Un potere che si occupa della disciplina del getto (delle urine) cade nel ridicolo… press’a poco così pensavano 450 anni a C. i Romani che scrissero le 12 Tavole. Il potere cioè si deve occupare di cose più importanti.

“De urina – dicevano – non curat praetor”.

Le regole, raccolte nelle Tavole, erano esposte nel Foro romano per essere conosciute da tutti. I bambini, al tempo di Cicerone nel I secolo a.C, le imparavano addirittura a memoria.

Sono passati 2476 anni da allora e a Sinnai sembra cambiato poco. Nel senso che mentre la civiltà moderna ha chiesto al potere di occuparsi anche dei pannoloni (sporchi) di chi è obbligato a servirsene, qui da noi “non ce ne puo’ importar de meno”! Sembra che, nonostante diverse sollecitazioni a proposito, i nostri amministratori abbiano deciso di girarsi dall’altra parte, non solo per non sentir l’olezzo. E poi…i panni sporchi non si lavano in casa?

I pannoloni vengono ritirati dall’azienda Cosir ogni Lunedì. Precedentemente era possibile disfarsene anche nei giorni di ritiro del secco, fino a 52 volte l’anno. Ora solo fino a 26 altre volte.

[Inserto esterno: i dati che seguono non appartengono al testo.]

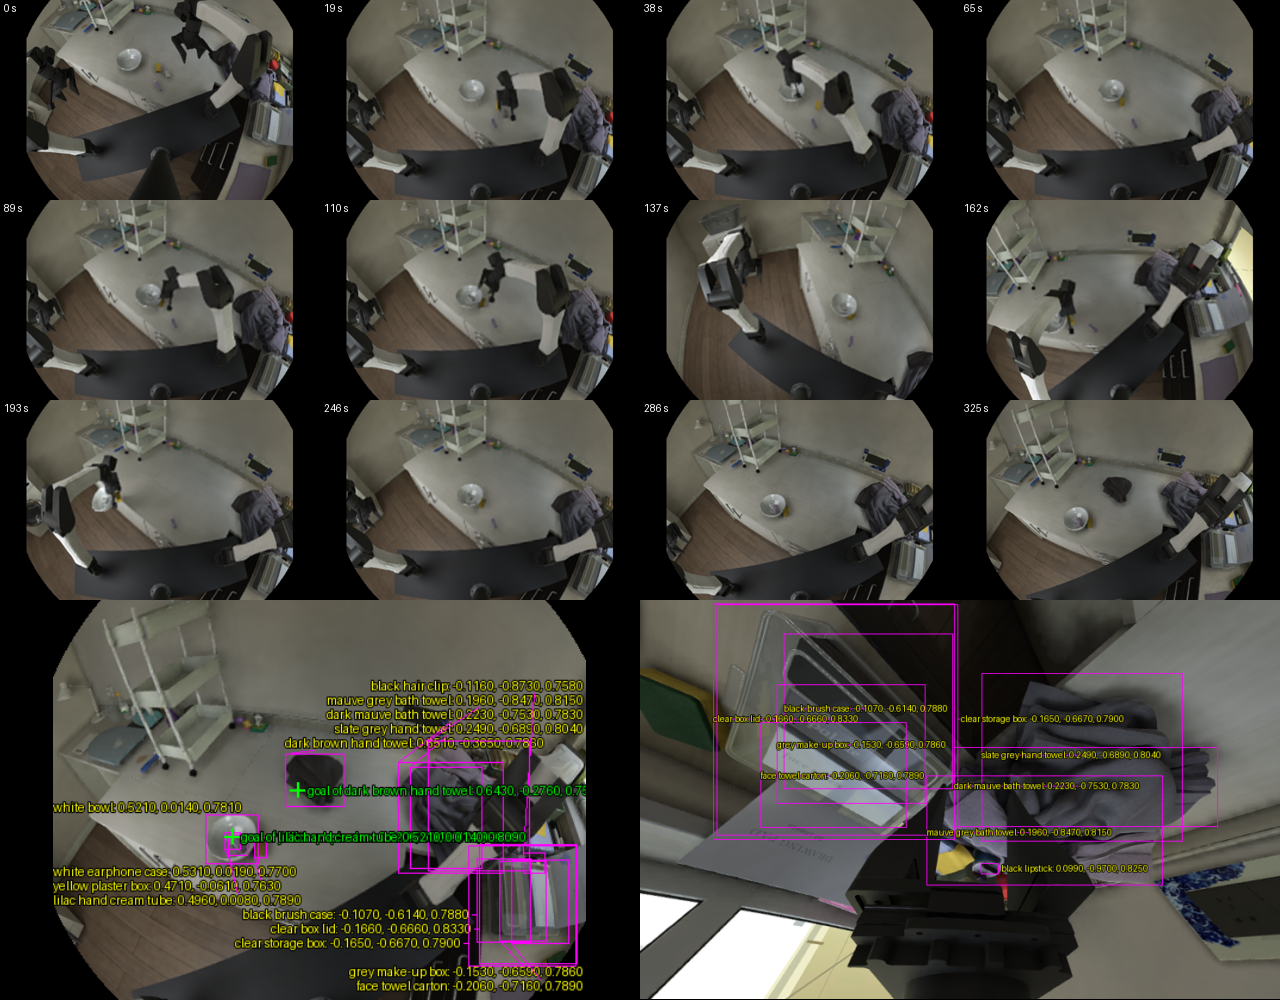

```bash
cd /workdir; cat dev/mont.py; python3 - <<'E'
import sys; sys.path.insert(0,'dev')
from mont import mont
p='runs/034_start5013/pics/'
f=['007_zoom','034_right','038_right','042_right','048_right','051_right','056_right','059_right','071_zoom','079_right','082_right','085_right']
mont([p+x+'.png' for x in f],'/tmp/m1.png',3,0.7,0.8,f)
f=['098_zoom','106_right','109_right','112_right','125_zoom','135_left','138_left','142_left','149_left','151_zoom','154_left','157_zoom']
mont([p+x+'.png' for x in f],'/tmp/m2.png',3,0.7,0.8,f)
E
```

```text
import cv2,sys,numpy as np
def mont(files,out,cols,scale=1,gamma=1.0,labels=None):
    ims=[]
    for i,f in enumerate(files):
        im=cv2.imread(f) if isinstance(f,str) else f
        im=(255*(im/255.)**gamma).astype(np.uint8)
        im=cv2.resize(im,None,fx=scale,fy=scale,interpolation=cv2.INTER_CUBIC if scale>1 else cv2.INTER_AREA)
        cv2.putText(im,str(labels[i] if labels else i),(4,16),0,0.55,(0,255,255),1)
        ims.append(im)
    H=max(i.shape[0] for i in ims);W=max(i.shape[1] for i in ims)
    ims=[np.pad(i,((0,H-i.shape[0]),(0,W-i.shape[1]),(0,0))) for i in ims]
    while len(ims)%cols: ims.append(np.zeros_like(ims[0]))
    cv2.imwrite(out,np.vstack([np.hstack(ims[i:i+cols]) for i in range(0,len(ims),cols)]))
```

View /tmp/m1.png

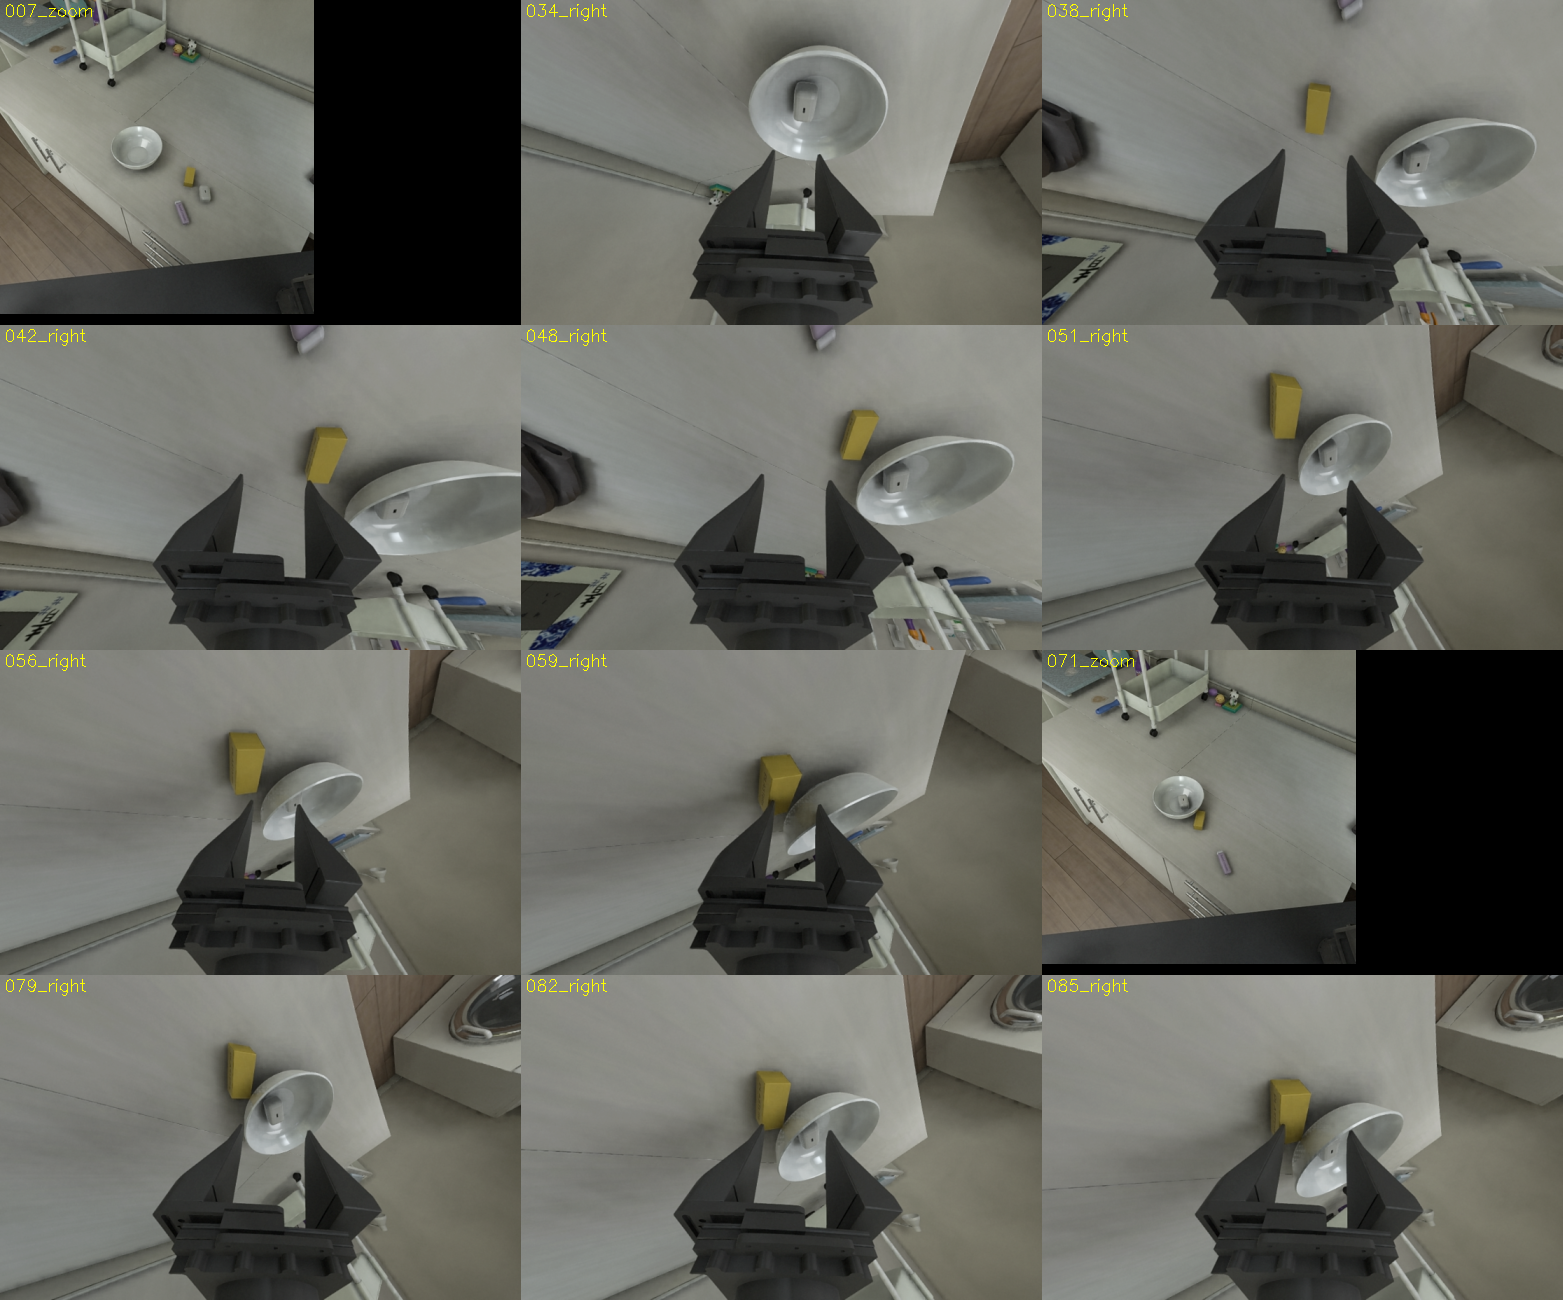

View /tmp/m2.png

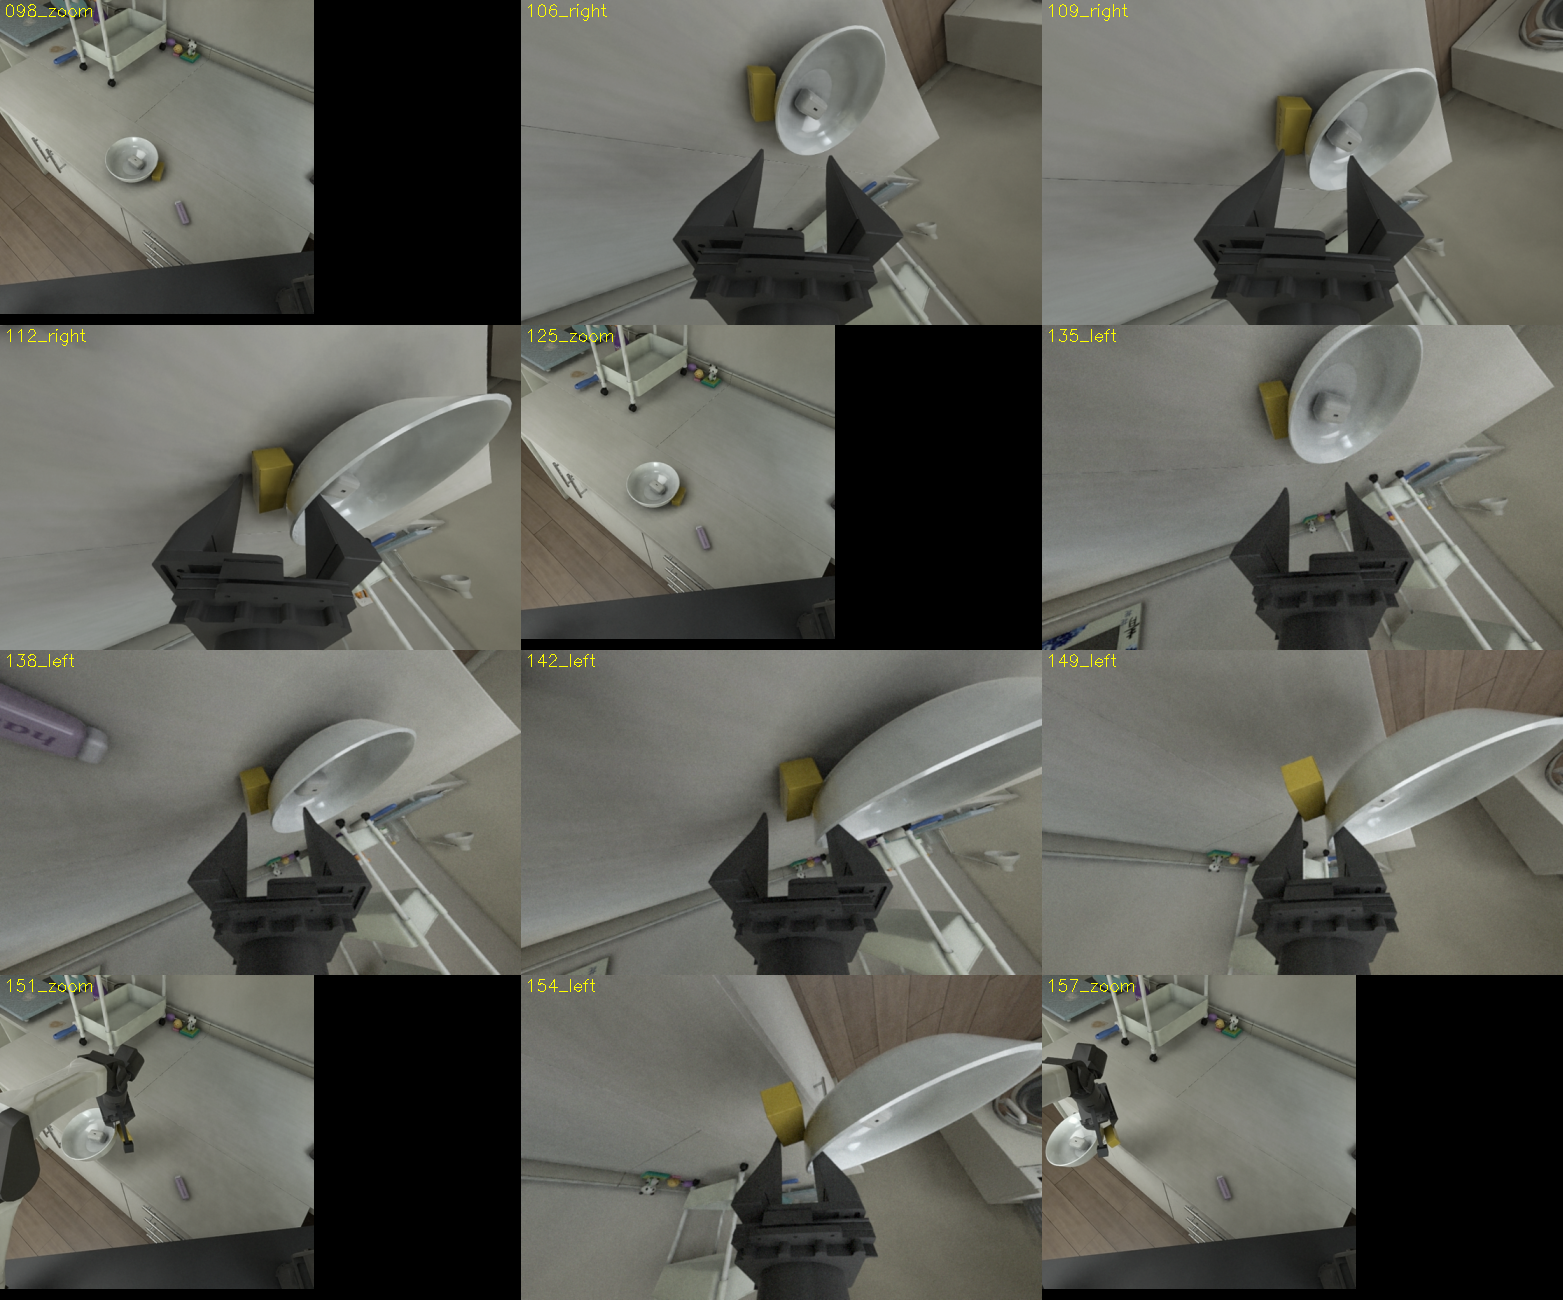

Un problema serio che dovrebbe preoccupare chi ci amministra, perché chi utilizza i pannoloni può non avere spazi di accumulo sufficienti e trovarsi costretto a tenerli in casa più a lungo, oppure risolversi a disfarsene nei campi attorno all’abitato.

Già non curarsi della penuria di bagni pubblici nel centro e nelle frazioni, non interessarsi a sufficienza del buon funzionamento dei pochi servizi igienici esistenti negli edifici pubblici  è un problema.  Ma ancora più grave diventa aumentare la criticità   rappresentata dal ritiro insufficiente dei pannoloni intrisi di deiezioni liquide e solide di persone con handicap, per mancanza di spazi di accumulo nelle superfici abitate.

 Si tratta evidentemente di arrivare a decisioni  più sagge.

Il ritiro dei pannoloni necessita infatti di una frequenza diversa, almeno due volte la settimana, come avviene per esempio a Cagliari.

E’ una questione di dignità e di igiene privata e pubblica. O no?

La tariffa puntuale (TARIP) e il suo regolamento al momento non sembrano essere graditi ai cittadini.Anche perché non sono punto informati neanche di quanto dovranno pagare i nuovi disservizi.

Basterà aumentare i giorni di “supplicatio”,cioè i giorni di festa, le obrierate per far dimenticare la cattiva amministrazione?

 Siamo   anche sicuri che ci sarà un solerte consigliere  pronto a riesumare la legge di Cazio Testino Summo  per impedire con un regolamento  di pisciare durante i Comizi , durantele feste,  durante i consigli comunali o nei silenzi sempiterni suoi e dei sodali suoi.

 Tanto…i pannoloni sporchi non sono un problema di chi è sano, sono solo un problema di chi non va alle feste e neanche a votare!